DRL-ISP: Multi-Objective Camera ISP with Deep Reinforcement Learning

This github is a official implementation of the paper:

DRL-ISP: Multi-Objective Camera ISP with Deep Reinforcement Learning

Ukcheol Shin, Kyunghyun Lee, In So Kweon

First two authors equally contributed

IEEE/RSJ International Conference on Intelligent Robots and Systems (IROS) 2022

[Paper] [Project webpage]

Introduction

Recently, self-supervised learning of depth and ego-motion from thermal images shows strong robustness and reliability under challenging lighting and weather conditions. However, the inherent thermal image properties such as weak contrast, blurry edges, and noise hinder to generate effective self-supervision from thermal images. Therefore, most previous researches just rely on additional self-supervisory sources such as RGB video, generative models, and Lidar information. In this paper, we conduct an in-depth analysis of thermal image characteristics that degenerates self-supervision from thermal images. Based on the analysis, we propose an effective thermal image mapping method that significantly increases image information, such as overall structure, contrast, and details, while preserving temporal consistency. By resolving the fundamental problem of the thermal image, our depth and pose network trained only with thermal images achieves state-of-the-art results without utilizing any extra self-supervisory source. As our best knowledge, this work is the first self-supervised learning approach to train monocular depth and relative pose networks with only thermal images.

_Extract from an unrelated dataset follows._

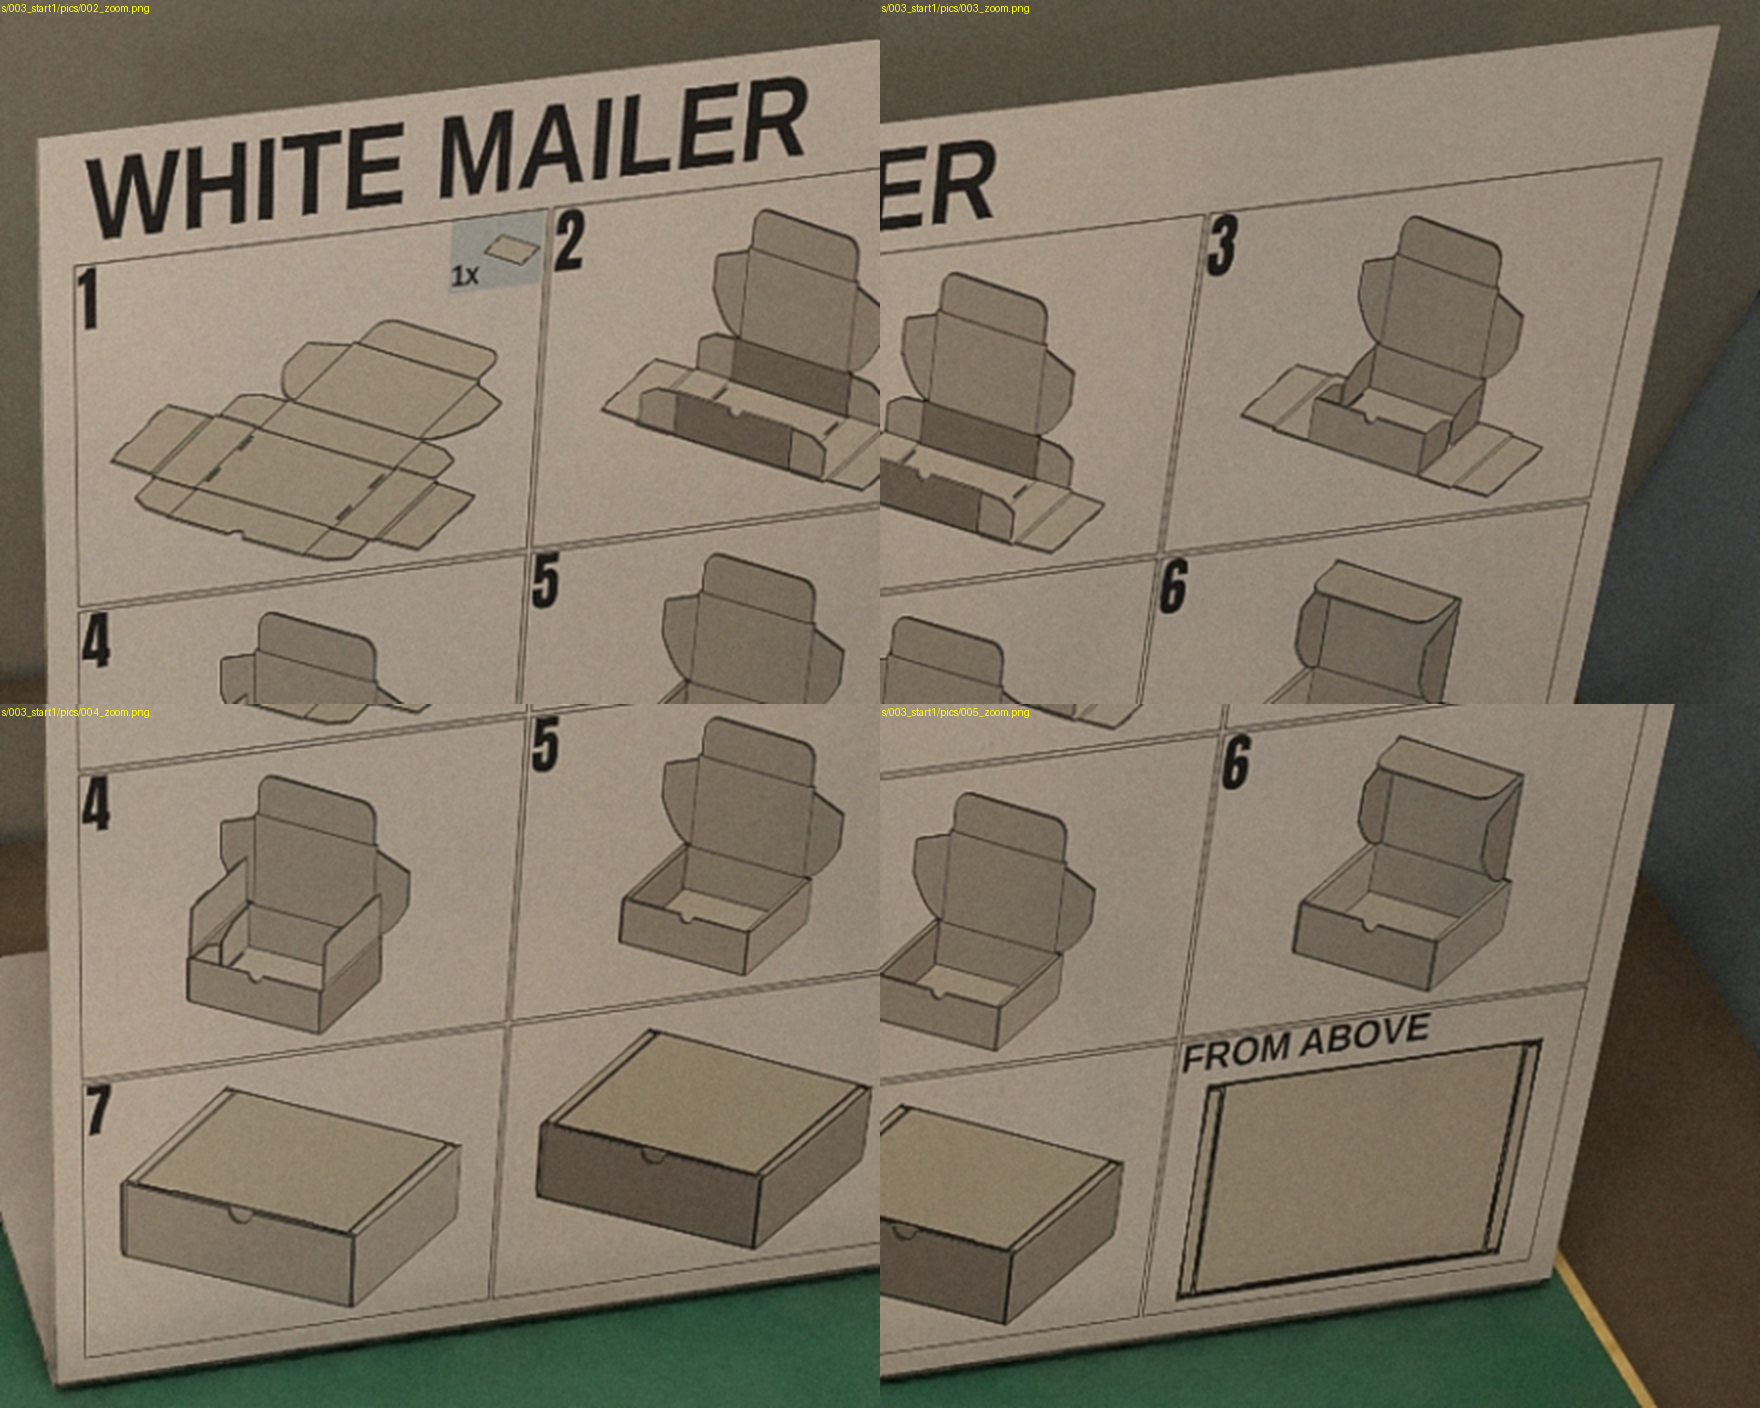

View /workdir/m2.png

Deep Reinforcement Learning based Camera ISP framework

Camera ISP Toolbox

Camera ISP Tool Selector Results

1. Step-wise ISP Tool Selection Result for PSNR reward

2. Step-wise ISP Tool Selection Result for Object Detection

3. Step-wise ISP Tool Selection Result for Single-view Depth Estimation

Getting Started

0. Prerequisite

This codebase was developed and tested with python 3.7, Pytorch 1.5.1, and CUDA 10.2 on Ubuntu 16.04. Modify "prefix" of the environment.yml file according to your environment.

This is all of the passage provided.